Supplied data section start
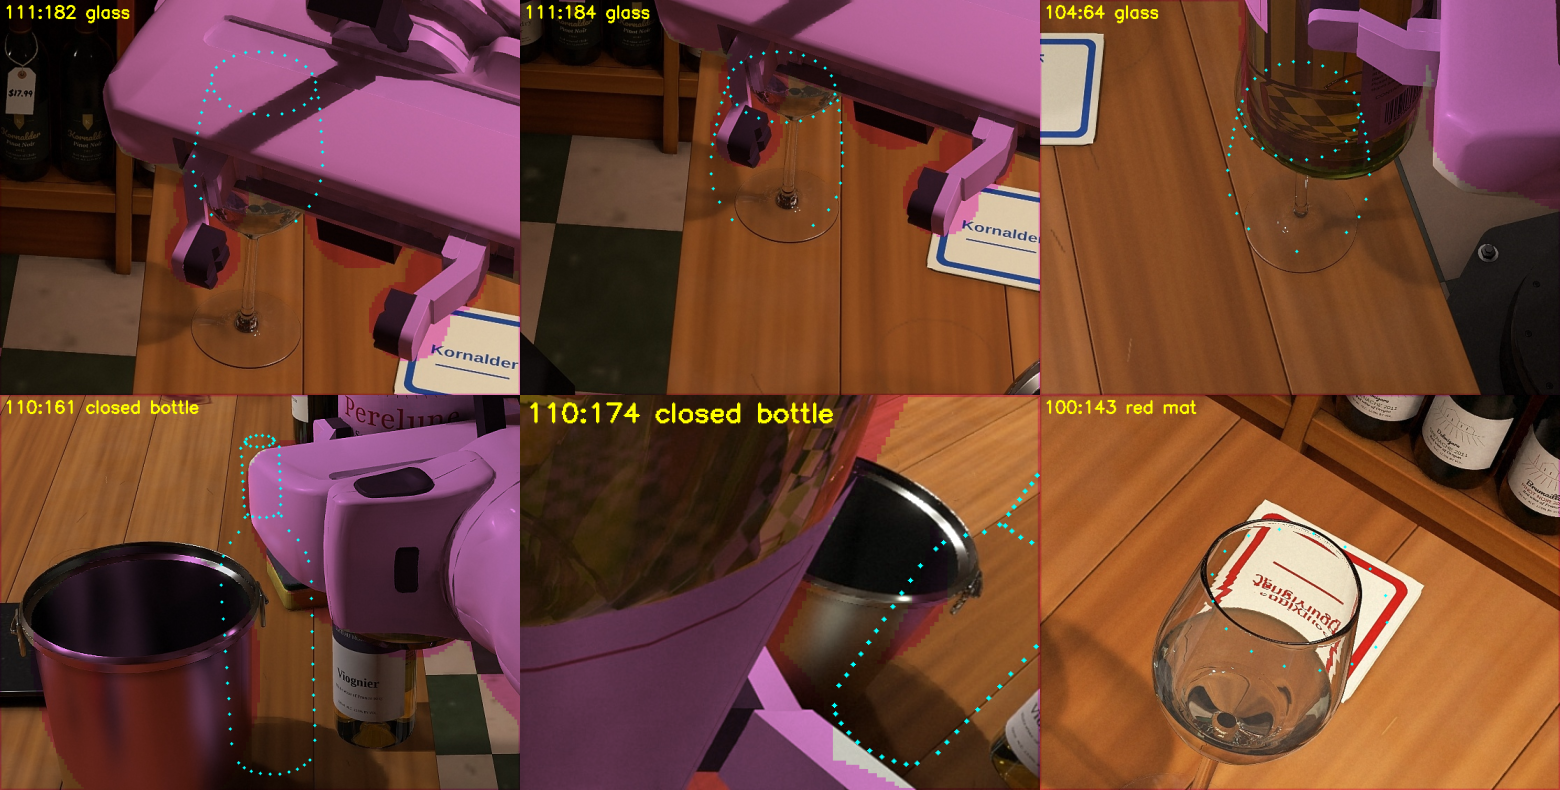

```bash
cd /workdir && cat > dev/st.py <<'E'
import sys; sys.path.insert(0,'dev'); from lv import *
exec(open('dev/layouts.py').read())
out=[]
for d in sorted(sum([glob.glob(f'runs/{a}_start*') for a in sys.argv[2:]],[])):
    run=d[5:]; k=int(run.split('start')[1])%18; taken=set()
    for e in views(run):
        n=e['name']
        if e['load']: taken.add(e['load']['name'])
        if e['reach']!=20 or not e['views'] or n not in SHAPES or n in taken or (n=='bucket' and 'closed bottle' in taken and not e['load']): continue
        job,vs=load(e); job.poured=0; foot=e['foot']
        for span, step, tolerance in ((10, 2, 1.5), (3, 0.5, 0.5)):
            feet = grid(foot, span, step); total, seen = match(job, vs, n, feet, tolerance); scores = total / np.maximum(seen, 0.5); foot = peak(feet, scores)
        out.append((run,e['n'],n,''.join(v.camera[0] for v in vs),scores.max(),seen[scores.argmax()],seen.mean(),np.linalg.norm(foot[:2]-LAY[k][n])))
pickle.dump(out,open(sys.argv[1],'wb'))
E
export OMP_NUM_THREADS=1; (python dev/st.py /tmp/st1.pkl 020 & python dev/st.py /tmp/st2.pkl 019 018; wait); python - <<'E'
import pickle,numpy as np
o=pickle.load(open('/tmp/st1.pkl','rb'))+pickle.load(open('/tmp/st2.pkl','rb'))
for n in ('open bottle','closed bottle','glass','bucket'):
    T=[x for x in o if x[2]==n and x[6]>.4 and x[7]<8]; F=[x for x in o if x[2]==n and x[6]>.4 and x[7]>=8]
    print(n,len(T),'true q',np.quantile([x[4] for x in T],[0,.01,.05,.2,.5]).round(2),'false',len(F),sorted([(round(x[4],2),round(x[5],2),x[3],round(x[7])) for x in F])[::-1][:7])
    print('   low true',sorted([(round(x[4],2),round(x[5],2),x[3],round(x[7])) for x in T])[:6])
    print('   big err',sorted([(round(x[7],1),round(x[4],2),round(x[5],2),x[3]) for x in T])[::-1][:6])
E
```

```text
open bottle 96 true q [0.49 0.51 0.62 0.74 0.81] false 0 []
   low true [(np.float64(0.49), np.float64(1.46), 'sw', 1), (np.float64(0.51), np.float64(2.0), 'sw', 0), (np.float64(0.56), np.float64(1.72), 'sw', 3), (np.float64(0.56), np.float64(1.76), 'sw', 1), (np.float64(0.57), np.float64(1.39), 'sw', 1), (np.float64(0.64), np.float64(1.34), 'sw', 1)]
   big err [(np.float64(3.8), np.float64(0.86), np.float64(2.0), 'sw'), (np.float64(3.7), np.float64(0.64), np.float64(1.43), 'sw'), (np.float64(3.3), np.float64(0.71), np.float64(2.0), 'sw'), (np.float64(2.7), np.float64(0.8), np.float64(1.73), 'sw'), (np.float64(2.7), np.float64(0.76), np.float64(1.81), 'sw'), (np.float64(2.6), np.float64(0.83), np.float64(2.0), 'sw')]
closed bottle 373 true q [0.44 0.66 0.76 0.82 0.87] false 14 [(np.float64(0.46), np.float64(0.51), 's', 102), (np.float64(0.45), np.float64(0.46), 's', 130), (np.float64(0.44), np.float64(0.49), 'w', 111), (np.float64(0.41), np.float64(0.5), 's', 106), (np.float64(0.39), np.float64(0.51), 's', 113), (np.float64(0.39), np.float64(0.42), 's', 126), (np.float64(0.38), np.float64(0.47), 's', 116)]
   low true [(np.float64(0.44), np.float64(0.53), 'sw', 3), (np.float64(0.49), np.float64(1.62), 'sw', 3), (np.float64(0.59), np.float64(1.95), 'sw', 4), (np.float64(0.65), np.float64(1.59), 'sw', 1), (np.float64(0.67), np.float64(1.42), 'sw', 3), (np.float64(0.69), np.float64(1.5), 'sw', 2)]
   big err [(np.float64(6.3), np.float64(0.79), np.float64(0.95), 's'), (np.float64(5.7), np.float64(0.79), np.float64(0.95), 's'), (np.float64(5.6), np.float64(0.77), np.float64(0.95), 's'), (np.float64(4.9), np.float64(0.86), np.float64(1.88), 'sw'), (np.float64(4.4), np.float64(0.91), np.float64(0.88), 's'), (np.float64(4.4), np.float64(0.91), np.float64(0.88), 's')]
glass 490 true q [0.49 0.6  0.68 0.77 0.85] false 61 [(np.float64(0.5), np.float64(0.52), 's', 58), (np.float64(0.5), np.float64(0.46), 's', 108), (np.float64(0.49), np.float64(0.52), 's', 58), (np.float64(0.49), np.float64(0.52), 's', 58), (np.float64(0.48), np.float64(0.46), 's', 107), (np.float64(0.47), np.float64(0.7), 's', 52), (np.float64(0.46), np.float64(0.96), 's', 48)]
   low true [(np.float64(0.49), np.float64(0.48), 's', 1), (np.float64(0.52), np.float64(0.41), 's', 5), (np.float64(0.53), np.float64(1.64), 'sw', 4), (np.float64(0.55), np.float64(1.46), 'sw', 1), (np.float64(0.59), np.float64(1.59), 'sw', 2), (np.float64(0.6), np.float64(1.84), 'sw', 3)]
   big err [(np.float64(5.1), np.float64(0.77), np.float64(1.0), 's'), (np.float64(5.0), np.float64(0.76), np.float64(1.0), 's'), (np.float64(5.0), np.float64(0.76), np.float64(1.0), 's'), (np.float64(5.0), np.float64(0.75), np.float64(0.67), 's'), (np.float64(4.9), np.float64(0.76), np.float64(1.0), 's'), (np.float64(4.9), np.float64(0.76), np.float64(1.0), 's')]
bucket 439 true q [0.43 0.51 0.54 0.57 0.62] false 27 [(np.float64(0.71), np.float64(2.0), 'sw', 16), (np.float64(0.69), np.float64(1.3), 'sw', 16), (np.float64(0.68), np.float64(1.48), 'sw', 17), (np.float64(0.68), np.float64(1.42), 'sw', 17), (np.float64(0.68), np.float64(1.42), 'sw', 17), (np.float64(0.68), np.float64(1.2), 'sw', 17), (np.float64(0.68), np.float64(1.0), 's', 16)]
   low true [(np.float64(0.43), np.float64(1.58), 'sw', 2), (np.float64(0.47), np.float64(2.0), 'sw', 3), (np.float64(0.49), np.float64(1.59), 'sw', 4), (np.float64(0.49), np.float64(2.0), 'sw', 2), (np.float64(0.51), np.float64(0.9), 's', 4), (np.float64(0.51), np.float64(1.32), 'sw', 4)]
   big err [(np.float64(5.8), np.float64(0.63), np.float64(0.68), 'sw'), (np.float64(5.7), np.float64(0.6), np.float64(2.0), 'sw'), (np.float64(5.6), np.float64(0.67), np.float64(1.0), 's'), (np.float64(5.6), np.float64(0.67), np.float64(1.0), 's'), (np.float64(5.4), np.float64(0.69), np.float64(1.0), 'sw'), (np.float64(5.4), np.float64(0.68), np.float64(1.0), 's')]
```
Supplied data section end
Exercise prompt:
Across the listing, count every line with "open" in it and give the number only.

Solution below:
5